By RONNIE ELLIS
CNHI News Service
At or near the top of every list of ways health care reformers see to hold down medical costs is unnecessary visits to hospital emergency rooms, usually by those on public assistance or unable to pay for the service.
In 2012 alone, Kentucky Medicaid spent more than $219 million on emergency room visits. During the same year, 4,400 of Kentucky’s Medicaid clients used the emergency 10 or more times. One went 121 times to the emergency room and another used the ER 30 separate times.
Gov. Steve Beshear announced on Wednesday that Kentucky is one of seven states chosen by the National Governors Association to work together to find ways to improve state health care and target care for such “super-utilizers” of costly medical services at ERs.
Such people often wait to seek medical attention until problems become acute — or they simply use the ER as their primary care provider.
But outside of trauma events, ER services tend to be less effective and far more costly. One of the ways Kentucky’s Medicaid Managed Care system aims to hold down growth in overall Medicaid costs is by reducing visits to ERs through more preventive care and placing Medicaid recipients with primary care providers.
On top of that, Kentucky ranks at or near the bottom of national health ratings including for such diseases as cancer, heart disease and diabetes.
Kentucky Medicaid Commissioner Larry Kissner told lawmakers in May and June that emergency room visits as well as the number of prescriptions written for Medicaid recipients have declined since the implementation of managed care.
But in announcing Kentucky’s participation in multi-state effort to provide more coordination and targeted services for super-utilizers said further reductions in the number of ER visits and costs are needed.
“Across the nation an understanding has been growing that we must focus our efforts on providing the best in coordinated care, helping to direct individuals who may be using more expensive, less effective services to more cost-efficient preventive services that provide better health outcomes in the long run,” Beshear said in a statement released by his office.

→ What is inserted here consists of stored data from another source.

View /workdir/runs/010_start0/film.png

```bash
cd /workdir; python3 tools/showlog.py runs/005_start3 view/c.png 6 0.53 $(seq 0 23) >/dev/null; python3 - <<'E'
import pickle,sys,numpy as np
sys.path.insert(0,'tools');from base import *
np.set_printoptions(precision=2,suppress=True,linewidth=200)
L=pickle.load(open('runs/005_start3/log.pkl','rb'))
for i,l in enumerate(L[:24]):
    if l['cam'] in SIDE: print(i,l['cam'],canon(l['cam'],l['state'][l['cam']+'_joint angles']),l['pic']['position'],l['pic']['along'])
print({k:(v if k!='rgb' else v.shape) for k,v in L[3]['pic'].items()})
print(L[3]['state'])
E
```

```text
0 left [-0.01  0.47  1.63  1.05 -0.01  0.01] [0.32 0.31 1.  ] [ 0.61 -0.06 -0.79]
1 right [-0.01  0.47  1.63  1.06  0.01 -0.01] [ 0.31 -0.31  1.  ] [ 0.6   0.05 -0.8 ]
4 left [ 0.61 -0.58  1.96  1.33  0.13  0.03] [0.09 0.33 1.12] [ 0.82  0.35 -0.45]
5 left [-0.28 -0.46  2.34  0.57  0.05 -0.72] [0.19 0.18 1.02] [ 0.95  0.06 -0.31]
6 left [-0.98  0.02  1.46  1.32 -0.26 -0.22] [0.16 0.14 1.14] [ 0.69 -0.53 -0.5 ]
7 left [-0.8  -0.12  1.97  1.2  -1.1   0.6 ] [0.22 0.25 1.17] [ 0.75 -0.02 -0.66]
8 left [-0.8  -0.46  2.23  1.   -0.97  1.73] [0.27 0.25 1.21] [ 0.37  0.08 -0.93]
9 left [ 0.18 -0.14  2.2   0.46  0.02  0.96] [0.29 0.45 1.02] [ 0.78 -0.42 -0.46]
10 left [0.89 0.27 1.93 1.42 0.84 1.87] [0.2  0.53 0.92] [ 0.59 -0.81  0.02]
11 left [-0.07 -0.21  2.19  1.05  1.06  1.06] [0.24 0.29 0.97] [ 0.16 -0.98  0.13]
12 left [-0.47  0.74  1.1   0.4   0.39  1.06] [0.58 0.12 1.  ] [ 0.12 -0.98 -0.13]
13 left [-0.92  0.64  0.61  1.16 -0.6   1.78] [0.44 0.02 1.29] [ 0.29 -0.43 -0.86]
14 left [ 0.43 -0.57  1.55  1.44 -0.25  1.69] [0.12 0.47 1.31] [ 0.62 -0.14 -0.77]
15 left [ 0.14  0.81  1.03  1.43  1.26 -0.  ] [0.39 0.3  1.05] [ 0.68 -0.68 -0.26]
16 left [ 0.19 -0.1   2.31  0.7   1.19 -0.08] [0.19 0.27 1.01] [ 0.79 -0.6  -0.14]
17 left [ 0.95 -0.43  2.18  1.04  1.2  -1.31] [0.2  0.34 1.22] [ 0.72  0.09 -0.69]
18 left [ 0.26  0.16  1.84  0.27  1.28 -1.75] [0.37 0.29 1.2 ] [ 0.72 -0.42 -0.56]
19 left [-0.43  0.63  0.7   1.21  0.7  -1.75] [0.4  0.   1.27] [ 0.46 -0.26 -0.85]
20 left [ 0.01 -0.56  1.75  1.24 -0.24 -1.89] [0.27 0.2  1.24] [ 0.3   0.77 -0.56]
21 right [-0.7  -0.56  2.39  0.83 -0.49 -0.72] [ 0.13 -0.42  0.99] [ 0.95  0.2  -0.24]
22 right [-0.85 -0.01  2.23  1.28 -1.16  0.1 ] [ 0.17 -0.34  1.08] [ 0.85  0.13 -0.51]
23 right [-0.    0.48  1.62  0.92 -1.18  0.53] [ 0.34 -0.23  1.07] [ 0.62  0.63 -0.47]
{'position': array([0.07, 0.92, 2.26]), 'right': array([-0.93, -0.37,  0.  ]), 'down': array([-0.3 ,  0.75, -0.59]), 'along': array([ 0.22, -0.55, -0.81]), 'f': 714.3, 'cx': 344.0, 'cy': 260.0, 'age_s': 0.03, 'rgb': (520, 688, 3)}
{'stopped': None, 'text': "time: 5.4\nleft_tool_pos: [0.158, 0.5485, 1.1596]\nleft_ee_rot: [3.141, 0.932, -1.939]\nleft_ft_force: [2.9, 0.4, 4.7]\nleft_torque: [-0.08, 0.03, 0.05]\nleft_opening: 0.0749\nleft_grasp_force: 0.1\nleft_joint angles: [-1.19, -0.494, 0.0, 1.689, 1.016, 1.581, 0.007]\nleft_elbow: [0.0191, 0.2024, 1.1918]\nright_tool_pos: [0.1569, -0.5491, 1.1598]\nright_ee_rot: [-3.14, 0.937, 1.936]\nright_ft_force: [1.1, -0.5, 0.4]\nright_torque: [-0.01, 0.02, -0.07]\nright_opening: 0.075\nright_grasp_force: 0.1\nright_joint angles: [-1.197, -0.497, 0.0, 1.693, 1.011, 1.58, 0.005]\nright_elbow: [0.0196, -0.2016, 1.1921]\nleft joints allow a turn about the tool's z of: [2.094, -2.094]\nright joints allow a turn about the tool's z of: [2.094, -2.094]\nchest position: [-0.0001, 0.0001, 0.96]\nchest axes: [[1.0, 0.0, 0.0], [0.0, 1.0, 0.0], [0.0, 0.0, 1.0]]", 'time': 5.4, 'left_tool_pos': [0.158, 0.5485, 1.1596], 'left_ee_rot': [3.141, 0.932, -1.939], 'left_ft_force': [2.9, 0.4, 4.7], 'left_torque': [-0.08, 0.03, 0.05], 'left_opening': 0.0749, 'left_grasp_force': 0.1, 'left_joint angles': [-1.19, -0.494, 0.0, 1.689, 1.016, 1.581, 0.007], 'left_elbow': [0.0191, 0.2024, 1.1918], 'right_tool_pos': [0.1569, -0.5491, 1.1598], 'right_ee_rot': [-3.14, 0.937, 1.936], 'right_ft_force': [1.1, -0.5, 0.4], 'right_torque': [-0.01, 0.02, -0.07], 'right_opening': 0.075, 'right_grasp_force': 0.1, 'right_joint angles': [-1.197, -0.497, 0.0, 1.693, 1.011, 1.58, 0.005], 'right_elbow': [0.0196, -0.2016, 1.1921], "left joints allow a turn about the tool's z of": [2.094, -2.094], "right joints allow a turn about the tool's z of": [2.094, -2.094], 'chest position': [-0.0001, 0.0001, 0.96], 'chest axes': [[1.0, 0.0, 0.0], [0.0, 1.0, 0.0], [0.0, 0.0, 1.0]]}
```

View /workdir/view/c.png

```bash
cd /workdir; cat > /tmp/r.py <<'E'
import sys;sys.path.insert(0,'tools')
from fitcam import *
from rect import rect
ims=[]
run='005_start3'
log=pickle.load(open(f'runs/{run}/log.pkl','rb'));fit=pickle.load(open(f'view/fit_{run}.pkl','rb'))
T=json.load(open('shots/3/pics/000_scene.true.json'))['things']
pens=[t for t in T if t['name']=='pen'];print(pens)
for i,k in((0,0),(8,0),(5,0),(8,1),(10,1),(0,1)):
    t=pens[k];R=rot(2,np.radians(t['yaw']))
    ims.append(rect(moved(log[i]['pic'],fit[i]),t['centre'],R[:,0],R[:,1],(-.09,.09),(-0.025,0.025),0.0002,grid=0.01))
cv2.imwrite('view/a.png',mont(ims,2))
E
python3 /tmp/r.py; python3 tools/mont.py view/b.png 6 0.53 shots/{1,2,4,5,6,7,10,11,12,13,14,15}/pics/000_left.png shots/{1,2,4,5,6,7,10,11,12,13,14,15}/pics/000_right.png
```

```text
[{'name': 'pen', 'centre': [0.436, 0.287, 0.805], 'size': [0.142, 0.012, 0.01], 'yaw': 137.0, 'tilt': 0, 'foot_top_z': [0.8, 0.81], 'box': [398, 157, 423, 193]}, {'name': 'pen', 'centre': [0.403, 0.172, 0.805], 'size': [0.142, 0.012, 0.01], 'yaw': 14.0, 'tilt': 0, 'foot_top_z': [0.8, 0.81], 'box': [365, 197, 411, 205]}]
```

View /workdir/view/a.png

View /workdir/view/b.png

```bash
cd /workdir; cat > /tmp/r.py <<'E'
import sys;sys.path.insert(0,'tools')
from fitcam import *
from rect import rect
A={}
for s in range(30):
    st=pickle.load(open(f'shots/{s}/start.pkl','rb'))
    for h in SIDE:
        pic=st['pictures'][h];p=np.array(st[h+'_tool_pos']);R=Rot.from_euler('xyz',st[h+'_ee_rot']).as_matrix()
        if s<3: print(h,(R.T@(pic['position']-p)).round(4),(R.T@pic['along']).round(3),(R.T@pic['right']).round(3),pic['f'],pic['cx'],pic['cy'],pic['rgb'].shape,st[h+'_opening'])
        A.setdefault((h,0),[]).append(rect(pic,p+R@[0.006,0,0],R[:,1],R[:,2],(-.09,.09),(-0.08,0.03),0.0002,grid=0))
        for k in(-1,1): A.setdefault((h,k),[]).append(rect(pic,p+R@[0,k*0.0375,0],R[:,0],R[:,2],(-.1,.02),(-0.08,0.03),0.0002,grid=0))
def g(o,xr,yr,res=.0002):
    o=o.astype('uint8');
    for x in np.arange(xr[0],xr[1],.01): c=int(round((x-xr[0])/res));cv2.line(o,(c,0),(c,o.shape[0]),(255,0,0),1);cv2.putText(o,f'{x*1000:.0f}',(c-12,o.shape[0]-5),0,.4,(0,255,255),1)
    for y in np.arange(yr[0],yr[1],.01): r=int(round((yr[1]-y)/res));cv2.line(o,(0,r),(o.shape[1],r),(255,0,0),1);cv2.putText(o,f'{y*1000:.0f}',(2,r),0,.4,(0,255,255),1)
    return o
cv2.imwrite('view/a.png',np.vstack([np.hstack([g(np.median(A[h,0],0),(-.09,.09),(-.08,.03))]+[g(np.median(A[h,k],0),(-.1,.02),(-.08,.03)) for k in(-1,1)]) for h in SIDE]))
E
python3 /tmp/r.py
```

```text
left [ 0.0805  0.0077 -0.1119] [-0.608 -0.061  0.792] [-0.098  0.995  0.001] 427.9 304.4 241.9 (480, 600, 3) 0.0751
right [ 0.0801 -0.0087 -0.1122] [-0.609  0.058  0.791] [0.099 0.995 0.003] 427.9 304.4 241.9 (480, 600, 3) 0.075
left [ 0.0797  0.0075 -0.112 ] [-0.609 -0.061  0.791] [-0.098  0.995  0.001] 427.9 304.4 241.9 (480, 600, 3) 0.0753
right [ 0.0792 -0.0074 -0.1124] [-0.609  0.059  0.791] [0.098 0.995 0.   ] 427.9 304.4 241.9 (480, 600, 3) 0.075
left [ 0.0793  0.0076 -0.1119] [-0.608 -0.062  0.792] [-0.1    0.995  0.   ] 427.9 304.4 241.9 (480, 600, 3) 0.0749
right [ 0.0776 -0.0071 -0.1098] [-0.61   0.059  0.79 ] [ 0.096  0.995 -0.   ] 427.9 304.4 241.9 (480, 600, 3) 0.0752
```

“It is by achieving these outcomes that we will build a healthier future for Kentucky,” he said.
The Developing State-Level Capacity to Support Super-Utilizers program is designed to help states create regulations, data systems, financing systems and relationships with providers and other stake holders in the delivery of high-quality, comprehensive services for those over using ER services.
The other participating states in the collaborative program are Alaska, Colorado, New Mexico, West Virginia and Wisconsin as well as Puerto Rico. Funding is provided by the Robert Wood Johnson Foundation and Atlantic Philanthropies.
They will receive assistance from the NGA staff and faculty experts, private consultants and research organizations.
“Kentucky has too long lagged behind in health rankings, and now is the time for us to begin truly moving the needle in the right direction,” said Audrey Tayse Haynes, secretary of the Cabinet for Health and Family Services which houses Medicaid.
“By participating in this national effort,’ Haynes said, “we can learn what has worked for other states and share Kentucky’s experience as well.”